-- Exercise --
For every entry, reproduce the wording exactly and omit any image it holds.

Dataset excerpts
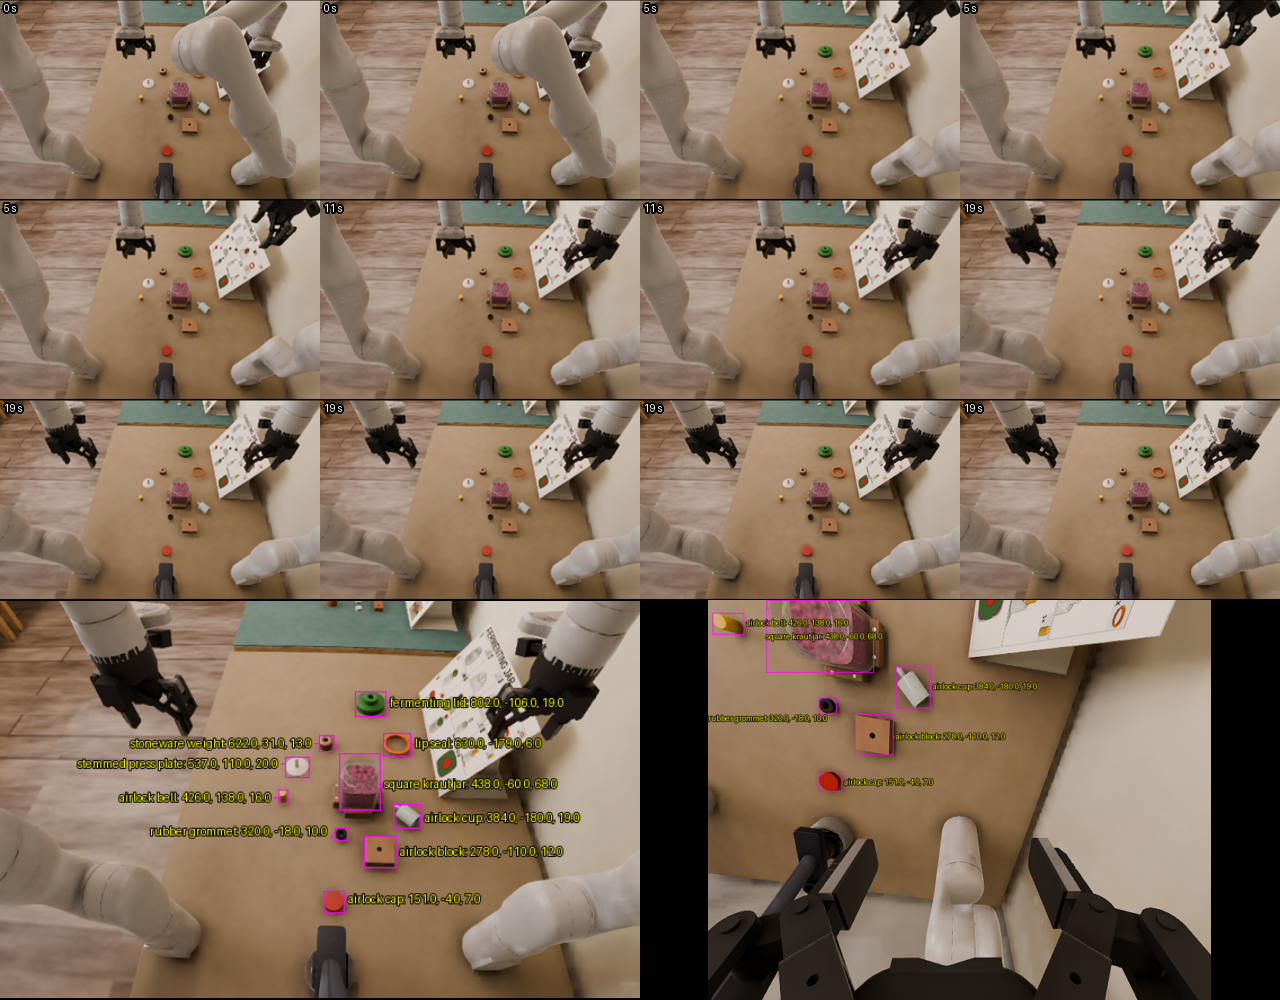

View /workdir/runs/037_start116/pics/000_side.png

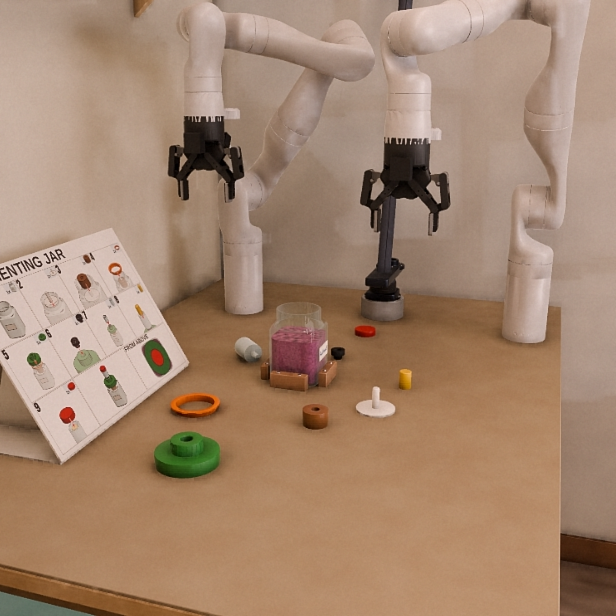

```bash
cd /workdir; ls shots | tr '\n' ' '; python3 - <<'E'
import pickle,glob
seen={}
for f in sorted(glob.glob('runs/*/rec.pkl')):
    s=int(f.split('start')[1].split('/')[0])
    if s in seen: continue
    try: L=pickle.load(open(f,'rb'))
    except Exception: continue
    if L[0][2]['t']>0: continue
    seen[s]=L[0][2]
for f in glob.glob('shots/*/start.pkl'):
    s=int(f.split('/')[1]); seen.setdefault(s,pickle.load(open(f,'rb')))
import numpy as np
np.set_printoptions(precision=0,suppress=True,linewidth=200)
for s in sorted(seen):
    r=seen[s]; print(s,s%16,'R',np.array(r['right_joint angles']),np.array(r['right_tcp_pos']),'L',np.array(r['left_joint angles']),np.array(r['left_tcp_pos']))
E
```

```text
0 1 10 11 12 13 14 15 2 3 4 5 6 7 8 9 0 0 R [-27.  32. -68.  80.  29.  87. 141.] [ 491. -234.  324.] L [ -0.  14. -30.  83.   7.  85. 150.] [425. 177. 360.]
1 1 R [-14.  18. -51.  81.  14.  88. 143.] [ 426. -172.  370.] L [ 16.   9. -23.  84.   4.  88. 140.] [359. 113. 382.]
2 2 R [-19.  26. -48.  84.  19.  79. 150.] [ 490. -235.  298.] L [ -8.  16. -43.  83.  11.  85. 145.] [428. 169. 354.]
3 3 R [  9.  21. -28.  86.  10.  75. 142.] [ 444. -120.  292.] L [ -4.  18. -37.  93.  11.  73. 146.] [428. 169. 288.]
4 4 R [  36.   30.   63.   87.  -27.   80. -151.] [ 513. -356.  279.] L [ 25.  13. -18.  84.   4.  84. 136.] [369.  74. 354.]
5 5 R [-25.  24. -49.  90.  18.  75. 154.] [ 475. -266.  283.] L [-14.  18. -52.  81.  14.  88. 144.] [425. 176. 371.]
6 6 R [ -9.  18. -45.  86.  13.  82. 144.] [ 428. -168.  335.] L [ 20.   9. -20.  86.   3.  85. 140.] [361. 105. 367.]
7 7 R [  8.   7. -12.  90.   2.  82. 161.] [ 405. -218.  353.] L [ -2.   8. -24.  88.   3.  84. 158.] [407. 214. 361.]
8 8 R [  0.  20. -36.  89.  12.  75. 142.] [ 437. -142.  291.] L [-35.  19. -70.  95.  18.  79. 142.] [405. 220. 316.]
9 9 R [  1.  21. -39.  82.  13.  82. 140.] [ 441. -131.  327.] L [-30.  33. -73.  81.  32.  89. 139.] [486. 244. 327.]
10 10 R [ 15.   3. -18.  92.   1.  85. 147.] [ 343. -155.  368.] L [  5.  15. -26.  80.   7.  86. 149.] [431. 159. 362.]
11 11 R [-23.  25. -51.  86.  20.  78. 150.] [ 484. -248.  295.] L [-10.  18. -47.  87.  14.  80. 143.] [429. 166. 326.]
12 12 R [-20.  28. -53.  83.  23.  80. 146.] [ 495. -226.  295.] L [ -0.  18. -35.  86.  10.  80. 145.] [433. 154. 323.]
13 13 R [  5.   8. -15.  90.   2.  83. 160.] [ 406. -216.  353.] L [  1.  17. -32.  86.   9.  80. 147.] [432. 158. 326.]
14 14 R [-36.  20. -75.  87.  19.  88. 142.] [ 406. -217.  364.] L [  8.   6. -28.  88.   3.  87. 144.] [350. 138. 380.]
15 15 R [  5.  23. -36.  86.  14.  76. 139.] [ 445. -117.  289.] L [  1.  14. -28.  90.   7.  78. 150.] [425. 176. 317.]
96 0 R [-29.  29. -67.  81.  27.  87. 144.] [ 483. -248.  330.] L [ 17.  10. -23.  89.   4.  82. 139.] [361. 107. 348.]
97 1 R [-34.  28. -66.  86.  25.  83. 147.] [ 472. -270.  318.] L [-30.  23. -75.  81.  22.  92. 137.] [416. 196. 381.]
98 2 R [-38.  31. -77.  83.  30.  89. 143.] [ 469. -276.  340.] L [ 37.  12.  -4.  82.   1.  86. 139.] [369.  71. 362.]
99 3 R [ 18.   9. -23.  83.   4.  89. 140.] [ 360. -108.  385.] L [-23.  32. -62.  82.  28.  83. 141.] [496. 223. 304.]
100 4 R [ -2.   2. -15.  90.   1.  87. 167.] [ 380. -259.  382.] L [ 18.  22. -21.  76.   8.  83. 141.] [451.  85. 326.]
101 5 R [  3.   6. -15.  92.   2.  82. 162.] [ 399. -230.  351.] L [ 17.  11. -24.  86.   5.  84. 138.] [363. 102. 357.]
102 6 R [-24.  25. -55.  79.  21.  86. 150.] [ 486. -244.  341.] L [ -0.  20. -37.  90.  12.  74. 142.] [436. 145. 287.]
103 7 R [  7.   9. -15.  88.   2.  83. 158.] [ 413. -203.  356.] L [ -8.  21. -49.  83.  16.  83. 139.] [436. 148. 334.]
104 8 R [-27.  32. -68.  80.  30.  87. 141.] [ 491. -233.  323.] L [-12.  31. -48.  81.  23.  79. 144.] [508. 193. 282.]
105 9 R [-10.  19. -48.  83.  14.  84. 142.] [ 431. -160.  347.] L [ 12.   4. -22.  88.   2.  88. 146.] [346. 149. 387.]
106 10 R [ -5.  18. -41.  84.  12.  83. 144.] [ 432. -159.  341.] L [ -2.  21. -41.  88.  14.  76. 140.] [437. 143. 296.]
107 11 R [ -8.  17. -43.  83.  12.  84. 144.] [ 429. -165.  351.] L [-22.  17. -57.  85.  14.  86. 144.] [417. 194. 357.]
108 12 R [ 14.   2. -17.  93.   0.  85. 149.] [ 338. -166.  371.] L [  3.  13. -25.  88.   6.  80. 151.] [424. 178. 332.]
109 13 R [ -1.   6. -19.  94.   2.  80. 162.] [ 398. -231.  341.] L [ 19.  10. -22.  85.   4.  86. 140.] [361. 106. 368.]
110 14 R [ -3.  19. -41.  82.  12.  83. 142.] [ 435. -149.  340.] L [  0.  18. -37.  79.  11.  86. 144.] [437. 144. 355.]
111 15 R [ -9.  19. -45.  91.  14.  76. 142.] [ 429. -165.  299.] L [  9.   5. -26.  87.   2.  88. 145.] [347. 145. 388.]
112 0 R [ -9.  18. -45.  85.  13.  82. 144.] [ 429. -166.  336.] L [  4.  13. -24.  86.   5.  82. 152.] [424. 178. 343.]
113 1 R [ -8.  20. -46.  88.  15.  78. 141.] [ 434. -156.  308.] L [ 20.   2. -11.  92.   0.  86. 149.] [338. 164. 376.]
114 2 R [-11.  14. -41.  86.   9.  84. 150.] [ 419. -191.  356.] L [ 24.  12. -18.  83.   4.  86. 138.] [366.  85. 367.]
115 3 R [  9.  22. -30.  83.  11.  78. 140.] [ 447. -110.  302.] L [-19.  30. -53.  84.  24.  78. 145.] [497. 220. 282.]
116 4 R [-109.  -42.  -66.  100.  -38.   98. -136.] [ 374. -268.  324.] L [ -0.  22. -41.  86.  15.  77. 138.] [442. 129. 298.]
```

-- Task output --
View /workdir/runs/037_start116/pics/000_side.png


```bash
cd /workdir; ls shots | tr '\n' ' '; python3 - <<'E'
import pickle,glob
seen={}
for f in sorted(glob.glob('runs/*/rec.pkl')):
    s=int(f.split('start')[1].split('/')[0])
    if s in seen: continue
    try: L=pickle.load(open(f,'rb'))
    except Exception: continue
    if L[0][2]['t']>0: continue
    seen[s]=L[0][2]
for f in glob.glob('shots/*/start.pkl'):
    s=int(f.split('/')[1]); seen.setdefault(s,pickle.load(open(f,'rb')))
import numpy as np
np.set_printoptions(precision=0,suppress=True,linewidth=200)
for s in sorted(seen):
    r=seen[s]; print(s,s%16,'R',np.array(r['right_joint angles']),np.array(r['right_tcp_pos']),'L',np.array(r['left_joint angles']),np.array(r['left_tcp_pos']))
E
```

```text
0 1 10 11 12 13 14 15 2 3 4 5 6 7 8 9 0 0 R [-27.  32. -68.  80.  29.  87. 141.] [ 491. -234.  324.] L [ -0.  14. -30.  83.   7.  85. 150.] [425. 177. 360.]
1 1 R [-14.  18. -51.  81.  14.  88. 143.] [ 426. -172.  370.] L [ 16.   9. -23.  84.   4.  88. 140.] [359. 113. 382.]
2 2 R [-19.  26. -48.  84.  19.  79. 150.] [ 490. -235.  298.] L [ -8.  16. -43.  83.  11.  85. 145.] [428. 169. 354.]
3 3 R [  9.  21. -28.  86.  10.  75. 142.] [ 444. -120.  292.] L [ -4.  18. -37.  93.  11.  73. 146.] [428. 169. 288.]
4 4 R [  36.   30.   63.   87.  -27.   80. -151.] [ 513. -356.  279.] L [ 25.  13. -18.  84.   4.  84. 136.] [369.  74. 354.]
5 5 R [-25.  24. -49.  90.  18.  75. 154.] [ 475. -266.  283.] L [-14.  18. -52.  81.  14.  88. 144.] [425. 176. 371.]
6 6 R [ -9.  18. -45.  86.  13.  82. 144.] [ 428. -168.  335.] L [ 20.   9. -20.  86.   3.  85. 140.] [361. 105. 367.]
7 7 R [  8.   7. -12.  90.   2.  82. 161.] [ 405. -218.  353.] L [ -2.   8. -24.  88.   3.  84. 158.] [407. 214. 361.]
8 8 R [  0.  20. -36.  89.  12.  75. 142.] [ 437. -142.  291.] L [-35.  19. -70.  95.  18.  79. 142.] [405. 220. 316.]
9 9 R [  1.  21. -39.  82.  13.  82. 140.] [ 441. -131.  327.] L [-30.  33. -73.  81.  32.  89. 139.] [486. 244. 327.]
10 10 R [ 15.   3. -18.  92.   1.  85. 147.] [ 343. -155.  368.] L [  5.  15. -26.  80.   7.  86. 149.] [431. 159. 362.]
11 11 R [-23.  25. -51.  86.  20.  78. 150.] [ 484. -248.  295.] L [-10.  18. -47.  87.  14.  80. 143.] [429. 166. 326.]
12 12 R [-20.  28. -53.  83.  23.  80. 146.] [ 495. -226.  295.] L [ -0.  18. -35.  86.  10.  80. 145.] [433. 154. 323.]
13 13 R [  5.   8. -15.  90.   2.  83. 160.] [ 406. -216.  353.] L [  1.  17. -32.  86.   9.  80. 147.] [432. 158. 326.]
14 14 R [-36.  20. -75.  87.  19.  88. 142.] [ 406. -217.  364.] L [  8.   6. -28.  88.   3.  87. 144.] [350. 138. 380.]
15 15 R [  5.  23. -36.  86.  14.  76. 139.] [ 445. -117.  289.] L [  1.  14. -28.  90.   7.  78. 150.] [425. 176. 317.]
96 0 R [-29.  29. -67.  81.  27.  87. 144.] [ 483. -248.  330.] L [ 17.  10. -23.  89.   4.  82. 139.] [361. 107. 348.]
97 1 R [-34.  28. -66.  86.  25.  83. 147.] [ 472. -270.  318.] L [-30.  23. -75.  81.  22.  92. 137.] [416. 196. 381.]
98 2 R [-38.  31. -77.  83.  30.  89. 143.] [ 469. -276.  340.] L [ 37.  12.  -4.  82.   1.  86. 139.] [369.  71. 362.]
99 3 R [ 18.   9. -23.  83.   4.  89. 140.] [ 360. -108.  385.] L [-23.  32. -62.  82.  28.  83. 141.] [496. 223. 304.]
100 4 R [ -2.   2. -15.  90.   1.  87. 167.] [ 380. -259.  382.] L [ 18.  22. -21.  76.   8.  83. 141.] [451.  85. 326.]
101 5 R [  3.   6. -15.  92.   2.  82. 162.] [ 399. -230.  351.] L [ 17.  11. -24.  86.   5.  84. 138.] [363. 102. 357.]
102 6 R [-24.  25. -55.  79.  21.  86. 150.] [ 486. -244.  341.] L [ -0.  20. -37.  90.  12.  74. 142.] [436. 145. 287.]
103 7 R [  7.   9. -15.  88.   2.  83. 158.] [ 413. -203.  356.] L [ -8.  21. -49.  83.  16.  83. 139.] [436. 148. 334.]
104 8 R [-27.  32. -68.  80.  30.  87. 141.] [ 491. -233.  323.] L [-12.  31. -48.  81.  23.  79. 144.] [508. 193. 282.]
105 9 R [-10.  19. -48.  83.  14.  84. 142.] [ 431. -160.  347.] L [ 12.   4. -22.  88.   2.  88. 146.] [346. 149. 387.]
106 10 R [ -5.  18. -41.  84.  12.  83. 144.] [ 432. -159.  341.] L [ -2.  21. -41.  88.  14.  76. 140.] [437. 143. 296.]
107 11 R [ -8.  17. -43.  83.  12.  84. 144.] [ 429. -165.  351.] L [-22.  17. -57.  85.  14.  86. 144.] [417. 194. 357.]
108 12 R [ 14.   2. -17.  93.   0.  85. 149.] [ 338. -166.  371.] L [  3.  13. -25.  88.   6.  80. 151.] [424. 178. 332.]
109 13 R [ -1.   6. -19.  94.   2.  80. 162.] [ 398. -231.  341.] L [ 19.  10. -22.  85.   4.  86. 140.] [361. 106. 368.]
110 14 R [ -3.  19. -41.  82.  12.  83. 142.] [ 435. -149.  340.] L [  0.  18. -37.  79.  11.  86. 144.] [437. 144. 355.]
111 15 R [ -9.  19. -45.  91.  14.  76. 142.] [ 429. -165.  299.] L [  9.   5. -26.  87.   2.  88. 145.] [347. 145. 388.]
112 0 R [ -9.  18. -45.  85.  13.  82. 144.] [ 429. -166.  336.] L [  4.  13. -24.  86.   5.  82. 152.] [424. 178. 343.]
113 1 R [ -8.  20. -46.  88.  15.  78. 141.] [ 434. -156.  308.] L [ 20.   2. -11.  92.   0.  86. 149.] [338. 164. 376.]
114 2 R [-11.  14. -41.  86.   9.  84. 150.] [ 419. -191.  356.] L [ 24.  12. -18.  83.   4.  86. 138.] [366.  85. 367.]
115 3 R [  9.  22. -30.  83.  11.  78. 140.] [ 447. -110.  302.] L [-19.  30. -53.  84.  24.  78. 145.] [497. 220. 282.]
116 4 R [-109.  -42.  -66.  100.  -38.   98. -136.] [ 374. -268.  324.] L [ -0.  22. -41.  86.  15.  77. 138.] [442. 129. 298.]
```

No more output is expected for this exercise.